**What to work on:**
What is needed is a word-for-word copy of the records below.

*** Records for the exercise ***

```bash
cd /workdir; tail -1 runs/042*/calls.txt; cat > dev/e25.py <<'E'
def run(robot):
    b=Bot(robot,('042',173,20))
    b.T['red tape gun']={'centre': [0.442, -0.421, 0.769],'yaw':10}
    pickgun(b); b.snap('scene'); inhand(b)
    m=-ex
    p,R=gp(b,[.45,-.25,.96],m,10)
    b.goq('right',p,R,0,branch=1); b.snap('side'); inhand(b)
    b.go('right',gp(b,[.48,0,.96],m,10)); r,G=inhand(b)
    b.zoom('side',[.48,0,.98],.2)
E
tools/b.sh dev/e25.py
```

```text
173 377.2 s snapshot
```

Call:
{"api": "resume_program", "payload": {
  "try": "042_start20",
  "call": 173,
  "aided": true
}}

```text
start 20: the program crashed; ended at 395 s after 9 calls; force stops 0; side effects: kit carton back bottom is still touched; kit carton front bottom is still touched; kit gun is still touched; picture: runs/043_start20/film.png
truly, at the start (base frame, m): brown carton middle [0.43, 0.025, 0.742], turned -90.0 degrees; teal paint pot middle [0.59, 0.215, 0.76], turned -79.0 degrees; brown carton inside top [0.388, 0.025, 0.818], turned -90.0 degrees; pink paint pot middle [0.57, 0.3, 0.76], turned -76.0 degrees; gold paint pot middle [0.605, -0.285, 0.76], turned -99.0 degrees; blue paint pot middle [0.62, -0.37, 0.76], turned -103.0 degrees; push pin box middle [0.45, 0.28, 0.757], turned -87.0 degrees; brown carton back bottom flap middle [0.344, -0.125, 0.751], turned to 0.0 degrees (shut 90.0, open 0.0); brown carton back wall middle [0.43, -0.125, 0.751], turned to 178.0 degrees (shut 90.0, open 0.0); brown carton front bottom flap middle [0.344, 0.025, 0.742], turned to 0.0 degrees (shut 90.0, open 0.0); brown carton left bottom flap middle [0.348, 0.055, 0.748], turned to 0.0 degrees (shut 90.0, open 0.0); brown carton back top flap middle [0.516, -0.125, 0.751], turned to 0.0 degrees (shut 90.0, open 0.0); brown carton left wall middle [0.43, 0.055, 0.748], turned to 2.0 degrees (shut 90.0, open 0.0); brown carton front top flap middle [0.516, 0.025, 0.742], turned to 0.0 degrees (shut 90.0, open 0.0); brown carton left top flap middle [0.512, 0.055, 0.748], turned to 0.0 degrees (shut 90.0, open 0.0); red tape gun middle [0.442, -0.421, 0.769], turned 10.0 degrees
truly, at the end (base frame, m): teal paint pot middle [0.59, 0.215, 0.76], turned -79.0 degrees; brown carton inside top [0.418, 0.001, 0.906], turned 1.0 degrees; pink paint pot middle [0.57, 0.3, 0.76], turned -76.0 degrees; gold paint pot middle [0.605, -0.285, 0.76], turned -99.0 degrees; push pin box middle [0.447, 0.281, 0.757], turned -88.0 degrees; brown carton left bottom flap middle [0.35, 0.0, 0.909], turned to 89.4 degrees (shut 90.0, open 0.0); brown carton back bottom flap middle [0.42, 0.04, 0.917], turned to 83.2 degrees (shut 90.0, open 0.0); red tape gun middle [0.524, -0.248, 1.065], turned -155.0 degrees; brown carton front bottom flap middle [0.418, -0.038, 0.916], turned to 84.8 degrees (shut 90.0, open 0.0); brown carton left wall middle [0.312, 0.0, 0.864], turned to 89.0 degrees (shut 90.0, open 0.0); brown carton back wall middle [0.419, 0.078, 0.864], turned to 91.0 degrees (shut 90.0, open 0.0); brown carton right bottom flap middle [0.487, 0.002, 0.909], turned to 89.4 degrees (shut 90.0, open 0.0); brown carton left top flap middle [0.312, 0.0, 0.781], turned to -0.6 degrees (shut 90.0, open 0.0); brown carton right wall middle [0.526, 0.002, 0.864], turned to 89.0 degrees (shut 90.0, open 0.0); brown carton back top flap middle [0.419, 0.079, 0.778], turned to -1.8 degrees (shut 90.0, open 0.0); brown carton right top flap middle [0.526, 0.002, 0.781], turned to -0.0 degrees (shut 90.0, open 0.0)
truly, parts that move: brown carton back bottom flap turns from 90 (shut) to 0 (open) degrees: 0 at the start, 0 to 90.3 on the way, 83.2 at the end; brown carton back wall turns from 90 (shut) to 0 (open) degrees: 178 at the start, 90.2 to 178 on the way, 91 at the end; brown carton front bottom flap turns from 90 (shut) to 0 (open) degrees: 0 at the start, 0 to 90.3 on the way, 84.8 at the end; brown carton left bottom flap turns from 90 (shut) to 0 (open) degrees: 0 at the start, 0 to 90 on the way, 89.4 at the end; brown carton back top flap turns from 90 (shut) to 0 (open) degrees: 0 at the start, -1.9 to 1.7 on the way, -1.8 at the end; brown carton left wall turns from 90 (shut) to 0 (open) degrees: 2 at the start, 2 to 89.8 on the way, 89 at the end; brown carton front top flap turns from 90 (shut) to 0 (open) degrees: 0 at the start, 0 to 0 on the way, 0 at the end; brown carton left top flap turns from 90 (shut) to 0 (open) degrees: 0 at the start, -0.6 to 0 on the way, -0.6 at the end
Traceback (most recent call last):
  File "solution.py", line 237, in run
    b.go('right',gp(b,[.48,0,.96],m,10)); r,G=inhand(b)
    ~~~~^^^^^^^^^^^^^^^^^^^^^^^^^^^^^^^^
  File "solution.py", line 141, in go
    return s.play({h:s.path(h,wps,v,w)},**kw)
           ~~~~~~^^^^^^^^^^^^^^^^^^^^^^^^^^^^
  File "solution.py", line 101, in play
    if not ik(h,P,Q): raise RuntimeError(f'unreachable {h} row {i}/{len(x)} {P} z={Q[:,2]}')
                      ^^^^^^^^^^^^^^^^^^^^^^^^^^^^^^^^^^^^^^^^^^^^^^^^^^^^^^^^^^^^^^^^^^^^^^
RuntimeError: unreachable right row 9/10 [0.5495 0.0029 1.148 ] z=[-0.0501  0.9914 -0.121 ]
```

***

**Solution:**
```bash
cd /workdir; tail -1 runs/042*/calls.txt; cat > dev/e25.py <<'E'
def run(robot):
    b=Bot(robot,('042',173,20))
    b.T['red tape gun']={'centre': [0.442, -0.421, 0.769],'yaw':10}
    pickgun(b); b.snap('scene'); inhand(b)
    m=-ex
    p,R=gp(b,[.45,-.25,.96],m,10)
    b.goq('right',p,R,0,branch=1); b.snap('side'); inhand(b)
    b.go('right',gp(b,[.48,0,.96],m,10)); r,G=inhand(b)
    b.zoom('side',[.48,0,.98],.2)
E
tools/b.sh dev/e25.py
```

```text
173 377.2 s snapshot
```

Call:
{"api": "resume_program", "payload": {
  "try": "042_start20",
  "call": 173,
  "aided": true
}}

```text
start 20: the program crashed; ended at 395 s after 9 calls; force stops 0; side effects: kit carton back bottom is still touched; kit carton front bottom is still touched; kit gun is still touched; picture: runs/043_start20/film.png
truly, at the start (base frame, m): brown carton middle [0.43, 0.025, 0.742], turned -90.0 degrees; teal paint pot middle [0.59, 0.215, 0.76], turned -79.0 degrees; brown carton inside top [0.388, 0.025, 0.818], turned -90.0 degrees; pink paint pot middle [0.57, 0.3, 0.76], turned -76.0 degrees; gold paint pot middle [0.605, -0.285, 0.76], turned -99.0 degrees; blue paint pot middle [0.62, -0.37, 0.76], turned -103.0 degrees; push pin box middle [0.45, 0.28, 0.757], turned -87.0 degrees; brown carton back bottom flap middle [0.344, -0.125, 0.751], turned to 0.0 degrees (shut 90.0, open 0.0); brown carton back wall middle [0.43, -0.125, 0.751], turned to 178.0 degrees (shut 90.0, open 0.0); brown carton front bottom flap middle [0.344, 0.025, 0.742], turned to 0.0 degrees (shut 90.0, open 0.0); brown carton left bottom flap middle [0.348, 0.055, 0.748], turned to 0.0 degrees (shut 90.0, open 0.0); brown carton back top flap middle [0.516, -0.125, 0.751], turned to 0.0 degrees (shut 90.0, open 0.0); brown carton left wall middle [0.43, 0.055, 0.748], turned to 2.0 degrees (shut 90.0, open 0.0); brown carton front top flap middle [0.516, 0.025, 0.742], turned to 0.0 degrees (shut 90.0, open 0.0); brown carton left top flap middle [0.512, 0.055, 0.748], turned to 0.0 degrees (shut 90.0, open 0.0); red tape gun middle [0.442, -0.421, 0.769], turned 10.0 degrees
truly, at the end (base frame, m): teal paint pot middle [0.59, 0.215, 0.76], turned -79.0 degrees; brown carton inside top [0.418, 0.001, 0.906], turned 1.0 degrees; pink paint pot middle [0.57, 0.3, 0.76], turned -76.0 degrees; gold paint pot middle [0.605, -0.285, 0.76], turned -99.0 degrees; push pin box middle [0.447, 0.281, 0.757], turned -88.0 degrees; brown carton left bottom flap middle [0.35, 0.0, 0.909], turned to 89.4 degrees (shut 90.0, open 0.0); brown carton back bottom flap middle [0.42, 0.04, 0.917], turned to 83.2 degrees (shut 90.0, open 0.0); red tape gun middle [0.524, -0.248, 1.065], turned -155.0 degrees; brown carton front bottom flap middle [0.418, -0.038, 0.916], turned to 84.8 degrees (shut 90.0, open 0.0); brown carton left wall middle [0.312, 0.0, 0.864], turned to 89.0 degrees (shut 90.0, open 0.0); brown carton back wall middle [0.419, 0.078, 0.864], turned to 91.0 degrees (shut 90.0, open 0.0); brown carton right bottom flap middle [0.487, 0.002, 0.909], turned to 89.4 degrees (shut 90.0, open 0.0); brown carton left top flap middle [0.312, 0.0, 0.781], turned to -0.6 degrees (shut 90.0, open 0.0); brown carton right wall middle [0.526, 0.002, 0.864], turned to 89.0 degrees (shut 90.0, open 0.0); brown carton back top flap middle [0.419, 0.079, 0.778], turned to -1.8 degrees (shut 90.0, open 0.0); brown carton right top flap middle [0.526, 0.002, 0.781], turned to -0.0 degrees (shut 90.0, open 0.0)
truly, parts that move: brown carton back bottom flap turns from 90 (shut) to 0 (open) degrees: 0 at the start, 0 to 90.3 on the way, 83.2 at the end; brown carton back wall turns from 90 (shut) to 0 (open) degrees: 178 at the start, 90.2 to 178 on the way, 91 at the end; brown carton front bottom flap turns from 90 (shut) to 0 (open) degrees: 0 at the start, 0 to 90.3 on the way, 84.8 at the end; brown carton left bottom flap turns from 90 (shut) to 0 (open) degrees: 0 at the start, 0 to 90 on the way, 89.4 at the end; brown carton back top flap turns from 90 (shut) to 0 (open) degrees: 0 at the start, -1.9 to 1.7 on the way, -1.8 at the end; brown carton left wall turns from 90 (shut) to 0 (open) degrees: 2 at the start, 2 to 89.8 on the way, 89 at the end; brown carton front top flap turns from 90 (shut) to 0 (open) degrees: 0 at the start, 0 to 0 on the way, 0 at the end; brown carton left top flap turns from 90 (shut) to 0 (open) degrees: 0 at the start, -0.6 to 0 on the way, -0.6 at the end
Traceback (most recent call last):
  File "solution.py", line 237, in run
    b.go('right',gp(b,[.48,0,.96],m,10)); r,G=inhand(b)
    ~~~~^^^^^^^^^^^^^^^^^^^^^^^^^^^^^^^^
  File "solution.py", line 141, in go
    return s.play({h:s.path(h,wps,v,w)},**kw)
           ~~~~~~^^^^^^^^^^^^^^^^^^^^^^^^^^^^
  File "solution.py", line 101, in play
    if not ik(h,P,Q): raise RuntimeError(f'unreachable {h} row {i}/{len(x)} {P} z={Q[:,2]}')
                      ^^^^^^^^^^^^^^^^^^^^^^^^^^^^^^^^^^^^^^^^^^^^^^^^^^^^^^^^^^^^^^^^^^^^^^
RuntimeError: unreachable right row 9/10 [0.5495 0.0029 1.148 ] z=[-0.0501  0.9914 -0.121 ]
```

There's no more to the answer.